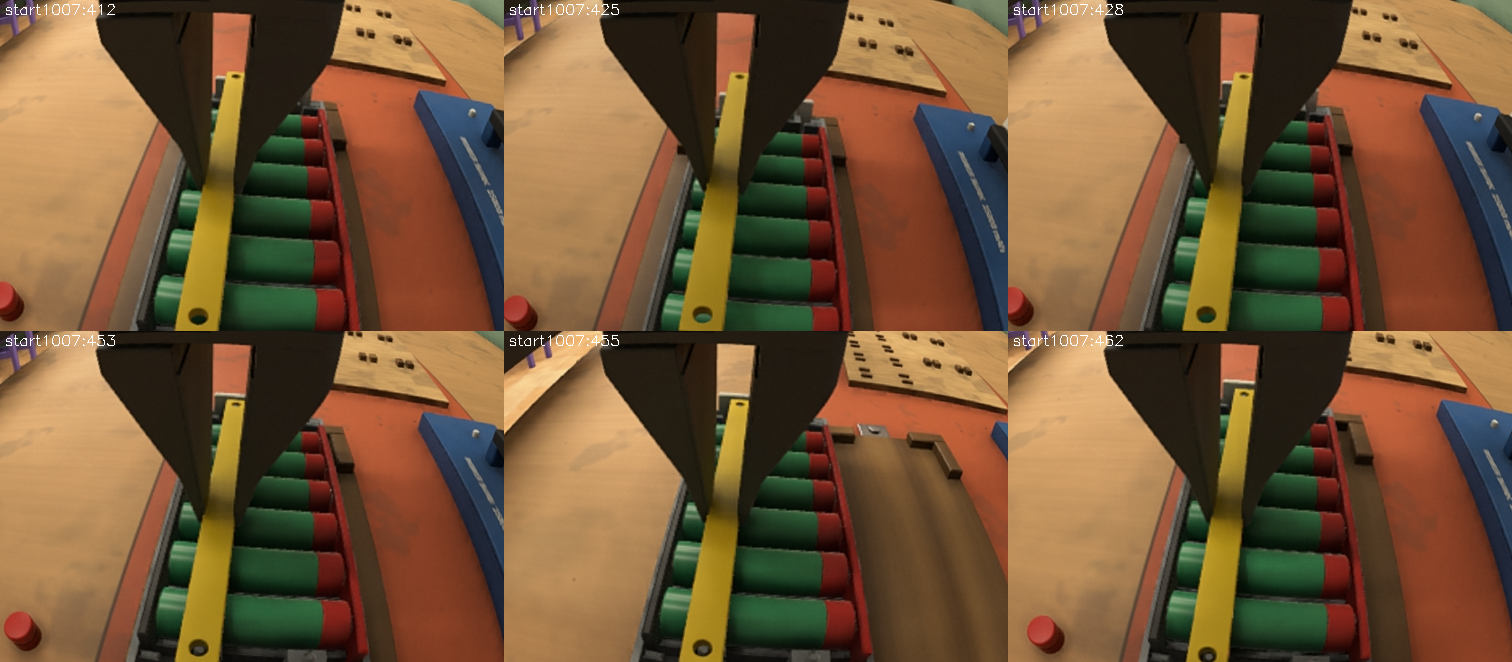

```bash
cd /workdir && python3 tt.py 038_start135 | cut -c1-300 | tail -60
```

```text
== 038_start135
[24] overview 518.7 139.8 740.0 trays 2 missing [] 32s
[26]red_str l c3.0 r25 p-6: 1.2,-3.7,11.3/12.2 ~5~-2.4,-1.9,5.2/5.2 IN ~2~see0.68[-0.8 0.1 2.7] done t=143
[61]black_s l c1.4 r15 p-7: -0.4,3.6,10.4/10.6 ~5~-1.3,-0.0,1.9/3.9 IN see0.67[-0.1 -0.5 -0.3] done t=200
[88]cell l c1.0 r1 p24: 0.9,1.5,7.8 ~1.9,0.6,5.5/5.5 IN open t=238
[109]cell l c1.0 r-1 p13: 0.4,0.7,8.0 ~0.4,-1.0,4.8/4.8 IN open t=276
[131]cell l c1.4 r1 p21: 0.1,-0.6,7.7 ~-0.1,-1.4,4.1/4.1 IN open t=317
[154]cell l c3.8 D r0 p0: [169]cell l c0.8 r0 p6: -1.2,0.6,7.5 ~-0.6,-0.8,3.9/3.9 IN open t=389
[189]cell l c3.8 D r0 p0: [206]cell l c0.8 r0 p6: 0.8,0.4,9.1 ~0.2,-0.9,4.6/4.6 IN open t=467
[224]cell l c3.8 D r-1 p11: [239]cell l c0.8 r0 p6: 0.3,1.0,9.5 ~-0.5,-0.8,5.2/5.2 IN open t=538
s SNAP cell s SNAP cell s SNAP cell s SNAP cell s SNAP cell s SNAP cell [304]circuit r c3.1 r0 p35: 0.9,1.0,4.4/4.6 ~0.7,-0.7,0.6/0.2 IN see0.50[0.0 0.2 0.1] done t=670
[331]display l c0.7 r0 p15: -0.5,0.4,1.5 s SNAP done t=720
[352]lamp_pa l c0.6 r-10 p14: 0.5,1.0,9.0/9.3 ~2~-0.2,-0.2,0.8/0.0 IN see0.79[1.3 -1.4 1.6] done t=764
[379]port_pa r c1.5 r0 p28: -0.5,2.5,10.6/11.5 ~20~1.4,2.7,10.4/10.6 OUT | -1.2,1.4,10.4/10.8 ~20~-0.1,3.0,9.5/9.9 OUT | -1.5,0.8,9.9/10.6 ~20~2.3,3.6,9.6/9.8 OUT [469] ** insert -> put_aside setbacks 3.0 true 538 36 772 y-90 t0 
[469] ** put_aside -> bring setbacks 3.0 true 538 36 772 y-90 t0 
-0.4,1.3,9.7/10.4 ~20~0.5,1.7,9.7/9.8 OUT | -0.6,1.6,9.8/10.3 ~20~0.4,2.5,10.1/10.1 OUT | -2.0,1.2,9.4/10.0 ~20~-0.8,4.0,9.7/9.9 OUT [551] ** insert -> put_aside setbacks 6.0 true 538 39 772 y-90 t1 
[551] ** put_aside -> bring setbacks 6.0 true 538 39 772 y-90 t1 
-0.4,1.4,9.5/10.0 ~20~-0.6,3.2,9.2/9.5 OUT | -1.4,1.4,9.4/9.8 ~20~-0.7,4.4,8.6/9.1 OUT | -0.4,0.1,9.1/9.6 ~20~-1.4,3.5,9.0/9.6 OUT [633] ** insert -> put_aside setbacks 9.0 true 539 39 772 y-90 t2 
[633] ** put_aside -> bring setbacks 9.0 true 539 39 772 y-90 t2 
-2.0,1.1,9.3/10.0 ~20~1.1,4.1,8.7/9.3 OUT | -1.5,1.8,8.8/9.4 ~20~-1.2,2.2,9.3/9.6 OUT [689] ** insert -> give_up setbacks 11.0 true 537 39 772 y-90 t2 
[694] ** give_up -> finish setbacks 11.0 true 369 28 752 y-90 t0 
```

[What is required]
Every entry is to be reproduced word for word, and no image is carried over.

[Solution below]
```bash
cd /workdir && python3 tt.py 038_start135 | cut -c1-300 | tail -60
```

```text
== 038_start135
[24] overview 518.7 139.8 740.0 trays 2 missing [] 32s
[26]red_str l c3.0 r25 p-6: 1.2,-3.7,11.3/12.2 ~5~-2.4,-1.9,5.2/5.2 IN ~2~see0.68[-0.8 0.1 2.7] done t=143
[61]black_s l c1.4 r15 p-7: -0.4,3.6,10.4/10.6 ~5~-1.3,-0.0,1.9/3.9 IN see0.67[-0.1 -0.5 -0.3] done t=200
[88]cell l c1.0 r1 p24: 0.9,1.5,7.8 ~1.9,0.6,5.5/5.5 IN open t=238
[109]cell l c1.0 r-1 p13: 0.4,0.7,8.0 ~0.4,-1.0,4.8/4.8 IN open t=276
[131]cell l c1.4 r1 p21: 0.1,-0.6,7.7 ~-0.1,-1.4,4.1/4.1 IN open t=317
[154]cell l c3.8 D r0 p0: [169]cell l c0.8 r0 p6: -1.2,0.6,7.5 ~-0.6,-0.8,3.9/3.9 IN open t=389
[189]cell l c3.8 D r0 p0: [206]cell l c0.8 r0 p6: 0.8,0.4,9.1 ~0.2,-0.9,4.6/4.6 IN open t=467
[224]cell l c3.8 D r-1 p11: [239]cell l c0.8 r0 p6: 0.3,1.0,9.5 ~-0.5,-0.8,5.2/5.2 IN open t=538
s SNAP cell s SNAP cell s SNAP cell s SNAP cell s SNAP cell s SNAP cell [304]circuit r c3.1 r0 p35: 0.9,1.0,4.4/4.6 ~0.7,-0.7,0.6/0.2 IN see0.50[0.0 0.2 0.1] done t=670
[331]display l c0.7 r0 p15: -0.5,0.4,1.5 s SNAP done t=720
[352]lamp_pa l c0.6 r-10 p14: 0.5,1.0,9.0/9.3 ~2~-0.2,-0.2,0.8/0.0 IN see0.79[1.3 -1.4 1.6] done t=764
[379]port_pa r c1.5 r0 p28: -0.5,2.5,10.6/11.5 ~20~1.4,2.7,10.4/10.6 OUT | -1.2,1.4,10.4/10.8 ~20~-0.1,3.0,9.5/9.9 OUT | -1.5,0.8,9.9/10.6 ~20~2.3,3.6,9.6/9.8 OUT [469] ** insert -> put_aside setbacks 3.0 true 538 36 772 y-90 t0 
[469] ** put_aside -> bring setbacks 3.0 true 538 36 772 y-90 t0 
-0.4,1.3,9.7/10.4 ~20~0.5,1.7,9.7/9.8 OUT | -0.6,1.6,9.8/10.3 ~20~0.4,2.5,10.1/10.1 OUT | -2.0,1.2,9.4/10.0 ~20~-0.8,4.0,9.7/9.9 OUT [551] ** insert -> put_aside setbacks 6.0 true 538 39 772 y-90 t1 
[551] ** put_aside -> bring setbacks 6.0 true 538 39 772 y-90 t1 
-0.4,1.4,9.5/10.0 ~20~-0.6,3.2,9.2/9.5 OUT | -1.4,1.4,9.4/9.8 ~20~-0.7,4.4,8.6/9.1 OUT | -0.4,0.1,9.1/9.6 ~20~-1.4,3.5,9.0/9.6 OUT [633] ** insert -> put_aside setbacks 9.0 true 539 39 772 y-90 t2 
[633] ** put_aside -> bring setbacks 9.0 true 539 39 772 y-90 t2 
-2.0,1.1,9.3/10.0 ~20~1.1,4.1,8.7/9.3 OUT | -1.5,1.8,8.8/9.4 ~20~-1.2,2.2,9.3/9.6 OUT [689] ** insert -> give_up setbacks 11.0 true 537 39 772 y-90 t2 
[694] ** give_up -> finish setbacks 11.0 true 369 28 752 y-90 t0 
```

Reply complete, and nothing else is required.